Były policjant zwraca uwagę również na często słabą komunikację i objaśnianie luzowania obostrzeń przez państwo.
- Patrząc na cały proces pandemii od marca ubiegłego roku, można powiedzieć, że komunikaty płynące z rządu nie zawsze były spójne. Szczególnie w tym pierwszym okresie. Nie zostały odpowiednio przekazane, nie zostały odpowiednio zrozumiane, a co za tym idzie budziły społeczny sprzeciw - twierdzi Sokołowski.
- Wiele osób, które były w stolicy Tatr, będzie się tłumaczyć: przecież mi wolno było tam być. A niezachowanie odległości? Brak maseczek? Ludzie najczęściej usprawiedliwiają się wtedy: jeśli ktoś ma się dostosować do zaleceń, to nie ja, ale najlepiej jak to zrobi inna osoba. Z tego, że się przebywa w danym miejscu można się wytłumaczyć. Ale już nawoływanie przez policję do stosowania się do zaleceń, jest przez tych ludzi rozumiane w różny sposób. To sprawia, że policjanci są w bardzo trudnej sytuacji i muszą reagować indywidualnie na każdy przypadek. Trzeba stale komunikować ludziom, że luzowanie obostrzeń nie polega na tym, że wszystko wolno im od razu… - kończy Sokołowski.

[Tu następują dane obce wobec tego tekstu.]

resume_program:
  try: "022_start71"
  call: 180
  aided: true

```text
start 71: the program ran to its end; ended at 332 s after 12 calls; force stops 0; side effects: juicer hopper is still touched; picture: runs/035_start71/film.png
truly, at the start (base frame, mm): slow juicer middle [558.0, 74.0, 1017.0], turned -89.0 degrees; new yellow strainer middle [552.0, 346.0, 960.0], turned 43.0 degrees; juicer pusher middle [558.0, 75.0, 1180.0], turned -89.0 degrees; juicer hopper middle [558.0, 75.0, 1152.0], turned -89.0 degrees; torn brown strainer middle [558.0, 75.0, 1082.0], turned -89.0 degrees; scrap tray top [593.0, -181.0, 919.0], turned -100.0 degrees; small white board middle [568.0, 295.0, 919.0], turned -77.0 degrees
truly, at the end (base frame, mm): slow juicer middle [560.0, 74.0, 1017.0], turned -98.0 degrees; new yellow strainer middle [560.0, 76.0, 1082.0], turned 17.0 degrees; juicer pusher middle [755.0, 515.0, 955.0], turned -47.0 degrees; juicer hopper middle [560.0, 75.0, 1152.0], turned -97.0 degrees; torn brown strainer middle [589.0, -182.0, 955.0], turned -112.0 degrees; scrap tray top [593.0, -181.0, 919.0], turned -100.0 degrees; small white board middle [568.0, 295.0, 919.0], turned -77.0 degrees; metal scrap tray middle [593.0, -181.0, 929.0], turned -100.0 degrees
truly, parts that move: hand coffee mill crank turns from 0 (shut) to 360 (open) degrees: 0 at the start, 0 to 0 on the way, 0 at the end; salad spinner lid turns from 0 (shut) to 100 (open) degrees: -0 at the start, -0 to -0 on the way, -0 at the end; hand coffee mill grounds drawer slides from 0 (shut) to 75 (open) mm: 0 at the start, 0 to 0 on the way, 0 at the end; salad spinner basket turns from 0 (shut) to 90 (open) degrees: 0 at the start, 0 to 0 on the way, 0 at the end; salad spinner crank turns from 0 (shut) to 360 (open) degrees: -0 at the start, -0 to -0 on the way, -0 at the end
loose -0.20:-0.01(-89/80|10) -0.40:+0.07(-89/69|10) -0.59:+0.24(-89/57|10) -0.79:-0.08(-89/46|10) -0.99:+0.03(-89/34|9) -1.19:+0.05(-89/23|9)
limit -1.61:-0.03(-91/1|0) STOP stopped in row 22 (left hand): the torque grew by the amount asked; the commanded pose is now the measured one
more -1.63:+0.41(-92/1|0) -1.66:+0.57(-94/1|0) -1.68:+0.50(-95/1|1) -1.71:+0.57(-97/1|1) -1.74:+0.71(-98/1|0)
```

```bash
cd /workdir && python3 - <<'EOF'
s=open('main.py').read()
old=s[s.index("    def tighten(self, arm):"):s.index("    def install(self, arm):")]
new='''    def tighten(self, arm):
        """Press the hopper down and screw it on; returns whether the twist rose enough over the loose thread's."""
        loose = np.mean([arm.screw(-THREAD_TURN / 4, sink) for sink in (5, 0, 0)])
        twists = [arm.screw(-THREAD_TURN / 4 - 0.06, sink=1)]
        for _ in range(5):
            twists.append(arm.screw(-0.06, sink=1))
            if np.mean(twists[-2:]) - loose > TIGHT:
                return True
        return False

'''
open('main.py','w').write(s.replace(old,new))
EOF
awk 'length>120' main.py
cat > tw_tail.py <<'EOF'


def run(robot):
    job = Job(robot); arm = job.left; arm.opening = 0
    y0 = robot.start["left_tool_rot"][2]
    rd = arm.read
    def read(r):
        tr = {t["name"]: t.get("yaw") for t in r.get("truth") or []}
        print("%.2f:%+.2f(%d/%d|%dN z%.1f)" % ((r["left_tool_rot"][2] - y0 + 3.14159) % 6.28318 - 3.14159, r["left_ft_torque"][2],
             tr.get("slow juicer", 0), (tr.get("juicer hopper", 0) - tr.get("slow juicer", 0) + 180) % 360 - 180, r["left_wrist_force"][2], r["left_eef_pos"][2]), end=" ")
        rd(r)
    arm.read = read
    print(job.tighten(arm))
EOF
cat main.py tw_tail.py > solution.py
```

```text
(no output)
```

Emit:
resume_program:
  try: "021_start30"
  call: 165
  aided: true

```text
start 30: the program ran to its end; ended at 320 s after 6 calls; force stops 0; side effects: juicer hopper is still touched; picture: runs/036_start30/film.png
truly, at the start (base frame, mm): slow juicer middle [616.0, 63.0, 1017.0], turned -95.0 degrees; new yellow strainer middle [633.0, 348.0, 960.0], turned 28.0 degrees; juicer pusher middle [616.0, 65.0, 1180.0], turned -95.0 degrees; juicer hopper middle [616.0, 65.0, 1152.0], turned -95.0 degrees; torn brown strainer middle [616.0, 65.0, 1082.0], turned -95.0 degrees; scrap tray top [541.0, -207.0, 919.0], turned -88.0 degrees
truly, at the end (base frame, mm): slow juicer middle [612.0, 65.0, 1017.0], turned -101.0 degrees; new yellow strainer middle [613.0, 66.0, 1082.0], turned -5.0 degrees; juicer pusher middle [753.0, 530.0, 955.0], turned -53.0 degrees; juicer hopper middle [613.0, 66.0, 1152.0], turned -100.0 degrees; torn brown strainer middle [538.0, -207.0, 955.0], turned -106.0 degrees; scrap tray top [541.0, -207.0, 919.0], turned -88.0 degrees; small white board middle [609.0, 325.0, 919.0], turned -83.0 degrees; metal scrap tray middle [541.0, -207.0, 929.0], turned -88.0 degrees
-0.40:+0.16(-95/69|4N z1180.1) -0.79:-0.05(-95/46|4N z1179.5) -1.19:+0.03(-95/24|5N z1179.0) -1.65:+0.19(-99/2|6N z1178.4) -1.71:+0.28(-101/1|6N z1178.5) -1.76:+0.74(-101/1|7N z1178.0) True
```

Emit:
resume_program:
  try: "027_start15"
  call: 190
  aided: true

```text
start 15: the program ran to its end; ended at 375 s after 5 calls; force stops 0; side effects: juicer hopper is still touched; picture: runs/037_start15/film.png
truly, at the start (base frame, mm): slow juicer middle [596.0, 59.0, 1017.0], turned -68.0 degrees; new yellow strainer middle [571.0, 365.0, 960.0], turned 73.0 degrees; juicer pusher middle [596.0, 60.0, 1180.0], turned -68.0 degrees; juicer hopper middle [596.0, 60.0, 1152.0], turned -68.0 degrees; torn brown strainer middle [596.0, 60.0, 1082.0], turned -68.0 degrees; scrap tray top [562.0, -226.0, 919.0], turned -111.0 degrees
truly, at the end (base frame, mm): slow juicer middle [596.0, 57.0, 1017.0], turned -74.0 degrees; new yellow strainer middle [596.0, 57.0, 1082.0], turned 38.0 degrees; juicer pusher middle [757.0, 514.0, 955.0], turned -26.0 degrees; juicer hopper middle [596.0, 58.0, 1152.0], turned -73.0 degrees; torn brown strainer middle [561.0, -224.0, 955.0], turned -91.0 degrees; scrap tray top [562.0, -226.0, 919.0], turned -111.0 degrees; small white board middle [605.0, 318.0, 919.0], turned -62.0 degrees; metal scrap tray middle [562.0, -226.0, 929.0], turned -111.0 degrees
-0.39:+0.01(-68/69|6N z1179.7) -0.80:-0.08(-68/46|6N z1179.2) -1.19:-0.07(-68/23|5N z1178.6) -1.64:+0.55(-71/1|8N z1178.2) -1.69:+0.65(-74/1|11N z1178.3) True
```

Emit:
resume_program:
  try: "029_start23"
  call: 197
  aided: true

Szturm na Zakopane. Wrócą regionalne obostrzenia?
Szturm turystów na Zakopane i nieprzestrzeganie restrykcji w ostrych słowach komentowali w poniedziałek przedstawiciele rządu.
- Ta sytuacja jest wyrazem absolutnego braku odpowiedzialności, obostrzenia zostały zniesione na dwa tygodnie, jeżeli sytuacja będzie się pogarszać, to jest zagrożenie, że one wrócą - mówił w RMF FM szef KPRM Michał Dworczyk.
- Apeluję do wszystkich o odpowiedzialność, która w tej sytuacji ma szczególne znaczenie. Nie chciałbym też, żeby wysiłek medyków został zniweczony przez tak głupie i nieodpowiedzialne zachowanie. Nie chciałbym, żeby Krupówki były początkiem trzeciej fali w Polsce - podkreślił minister.
I jak zapowiedział, jeśli wskaźniki epidemiczne będą się pogarszały, pewne obostrzenia będą przywracane regionalnie.